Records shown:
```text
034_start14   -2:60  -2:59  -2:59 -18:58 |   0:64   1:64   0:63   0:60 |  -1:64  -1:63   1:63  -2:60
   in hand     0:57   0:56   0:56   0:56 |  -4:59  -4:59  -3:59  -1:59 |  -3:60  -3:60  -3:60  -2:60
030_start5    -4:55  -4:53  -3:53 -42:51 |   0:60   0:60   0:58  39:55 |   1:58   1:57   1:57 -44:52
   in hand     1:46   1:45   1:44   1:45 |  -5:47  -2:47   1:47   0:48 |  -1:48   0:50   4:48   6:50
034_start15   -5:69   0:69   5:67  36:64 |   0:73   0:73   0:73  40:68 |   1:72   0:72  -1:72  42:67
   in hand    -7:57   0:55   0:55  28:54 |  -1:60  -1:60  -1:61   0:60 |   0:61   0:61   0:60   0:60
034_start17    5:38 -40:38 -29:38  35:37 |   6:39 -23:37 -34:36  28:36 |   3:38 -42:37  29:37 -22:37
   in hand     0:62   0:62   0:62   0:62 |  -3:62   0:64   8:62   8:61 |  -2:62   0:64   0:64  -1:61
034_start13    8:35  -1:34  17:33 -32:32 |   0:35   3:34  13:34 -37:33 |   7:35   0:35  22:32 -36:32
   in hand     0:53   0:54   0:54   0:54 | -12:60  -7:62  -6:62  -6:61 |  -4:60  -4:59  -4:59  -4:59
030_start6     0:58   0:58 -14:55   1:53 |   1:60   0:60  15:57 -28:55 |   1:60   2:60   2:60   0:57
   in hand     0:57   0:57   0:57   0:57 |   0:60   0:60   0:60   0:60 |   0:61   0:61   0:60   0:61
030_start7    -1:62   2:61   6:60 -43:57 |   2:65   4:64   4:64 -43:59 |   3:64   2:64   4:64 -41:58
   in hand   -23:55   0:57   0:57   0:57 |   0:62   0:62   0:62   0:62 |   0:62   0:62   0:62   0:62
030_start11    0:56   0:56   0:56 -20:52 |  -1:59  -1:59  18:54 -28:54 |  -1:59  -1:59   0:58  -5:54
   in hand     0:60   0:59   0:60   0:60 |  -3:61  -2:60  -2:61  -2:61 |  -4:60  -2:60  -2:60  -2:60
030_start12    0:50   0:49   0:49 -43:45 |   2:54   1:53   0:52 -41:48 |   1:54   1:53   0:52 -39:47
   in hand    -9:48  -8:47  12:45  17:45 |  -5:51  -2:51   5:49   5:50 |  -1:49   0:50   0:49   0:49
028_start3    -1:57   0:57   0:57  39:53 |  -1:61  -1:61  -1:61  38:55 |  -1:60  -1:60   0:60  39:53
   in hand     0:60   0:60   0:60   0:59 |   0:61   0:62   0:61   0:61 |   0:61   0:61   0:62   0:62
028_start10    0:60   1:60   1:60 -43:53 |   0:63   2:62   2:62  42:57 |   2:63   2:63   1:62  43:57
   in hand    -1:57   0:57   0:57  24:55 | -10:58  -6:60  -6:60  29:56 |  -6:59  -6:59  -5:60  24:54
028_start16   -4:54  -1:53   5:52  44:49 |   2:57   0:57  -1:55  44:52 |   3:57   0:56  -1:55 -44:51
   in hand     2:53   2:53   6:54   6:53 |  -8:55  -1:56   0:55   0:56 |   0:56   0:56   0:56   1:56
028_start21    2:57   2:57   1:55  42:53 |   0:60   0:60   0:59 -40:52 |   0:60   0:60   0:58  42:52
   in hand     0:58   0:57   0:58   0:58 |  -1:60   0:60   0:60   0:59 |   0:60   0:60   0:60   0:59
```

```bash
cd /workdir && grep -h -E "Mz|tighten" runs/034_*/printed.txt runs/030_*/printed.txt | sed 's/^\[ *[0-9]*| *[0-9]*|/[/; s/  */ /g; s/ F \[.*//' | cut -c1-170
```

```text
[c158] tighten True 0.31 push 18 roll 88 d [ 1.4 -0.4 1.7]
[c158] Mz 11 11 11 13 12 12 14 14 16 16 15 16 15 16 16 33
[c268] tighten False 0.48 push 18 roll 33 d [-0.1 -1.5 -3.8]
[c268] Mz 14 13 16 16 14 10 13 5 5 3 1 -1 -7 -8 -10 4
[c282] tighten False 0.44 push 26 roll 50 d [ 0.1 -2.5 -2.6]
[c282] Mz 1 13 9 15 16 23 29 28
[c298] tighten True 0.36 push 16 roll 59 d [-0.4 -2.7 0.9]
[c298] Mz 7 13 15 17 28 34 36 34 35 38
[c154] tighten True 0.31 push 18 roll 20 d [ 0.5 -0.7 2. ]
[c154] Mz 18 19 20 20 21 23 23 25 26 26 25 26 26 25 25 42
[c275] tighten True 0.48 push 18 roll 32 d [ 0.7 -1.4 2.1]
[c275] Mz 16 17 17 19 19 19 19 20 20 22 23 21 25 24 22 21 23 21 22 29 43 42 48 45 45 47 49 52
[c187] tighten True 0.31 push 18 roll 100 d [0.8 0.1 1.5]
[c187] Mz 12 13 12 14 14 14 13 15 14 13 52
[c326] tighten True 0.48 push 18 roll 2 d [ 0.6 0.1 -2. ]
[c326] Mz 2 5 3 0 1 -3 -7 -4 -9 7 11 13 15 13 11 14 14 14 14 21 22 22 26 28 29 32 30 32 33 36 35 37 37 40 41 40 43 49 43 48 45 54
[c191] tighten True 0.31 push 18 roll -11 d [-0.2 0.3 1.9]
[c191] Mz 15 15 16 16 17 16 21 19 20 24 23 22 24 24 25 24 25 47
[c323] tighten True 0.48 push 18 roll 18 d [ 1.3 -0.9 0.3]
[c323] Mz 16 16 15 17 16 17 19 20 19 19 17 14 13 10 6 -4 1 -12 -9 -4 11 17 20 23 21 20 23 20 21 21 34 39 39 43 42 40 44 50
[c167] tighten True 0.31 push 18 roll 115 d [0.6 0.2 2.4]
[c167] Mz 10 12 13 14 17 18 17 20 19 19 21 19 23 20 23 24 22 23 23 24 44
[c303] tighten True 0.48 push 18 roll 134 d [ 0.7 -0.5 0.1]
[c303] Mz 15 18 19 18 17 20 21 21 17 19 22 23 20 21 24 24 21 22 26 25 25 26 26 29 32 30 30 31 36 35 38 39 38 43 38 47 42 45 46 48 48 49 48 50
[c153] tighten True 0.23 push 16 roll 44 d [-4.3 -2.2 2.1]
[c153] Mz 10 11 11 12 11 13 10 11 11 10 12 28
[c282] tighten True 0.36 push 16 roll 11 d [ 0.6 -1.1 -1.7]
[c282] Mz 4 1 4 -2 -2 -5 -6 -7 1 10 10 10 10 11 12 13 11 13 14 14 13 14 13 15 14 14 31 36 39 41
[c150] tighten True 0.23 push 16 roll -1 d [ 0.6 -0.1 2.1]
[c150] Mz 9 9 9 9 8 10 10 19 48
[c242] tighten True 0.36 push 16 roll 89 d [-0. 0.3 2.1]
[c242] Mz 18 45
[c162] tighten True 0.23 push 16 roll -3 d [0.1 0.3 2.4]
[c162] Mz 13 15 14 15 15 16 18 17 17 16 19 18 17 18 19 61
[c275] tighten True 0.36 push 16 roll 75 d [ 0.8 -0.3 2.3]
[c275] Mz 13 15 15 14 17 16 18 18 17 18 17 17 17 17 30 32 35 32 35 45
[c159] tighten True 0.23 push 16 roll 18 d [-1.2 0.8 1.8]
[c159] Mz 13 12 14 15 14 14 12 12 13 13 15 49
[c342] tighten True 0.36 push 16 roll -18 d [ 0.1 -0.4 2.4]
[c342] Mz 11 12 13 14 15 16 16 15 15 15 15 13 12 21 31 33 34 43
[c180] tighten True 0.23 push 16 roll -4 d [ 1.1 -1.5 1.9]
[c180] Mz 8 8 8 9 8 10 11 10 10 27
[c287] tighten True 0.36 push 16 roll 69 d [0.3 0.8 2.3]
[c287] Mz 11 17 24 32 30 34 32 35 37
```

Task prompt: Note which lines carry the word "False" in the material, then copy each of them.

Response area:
[c268] tighten False 0.48 push 18 roll 33 d [-0.1 -1.5 -3.8]
[c282] tighten False 0.44 push 26 roll 50 d [ 0.1 -2.5 -2.6]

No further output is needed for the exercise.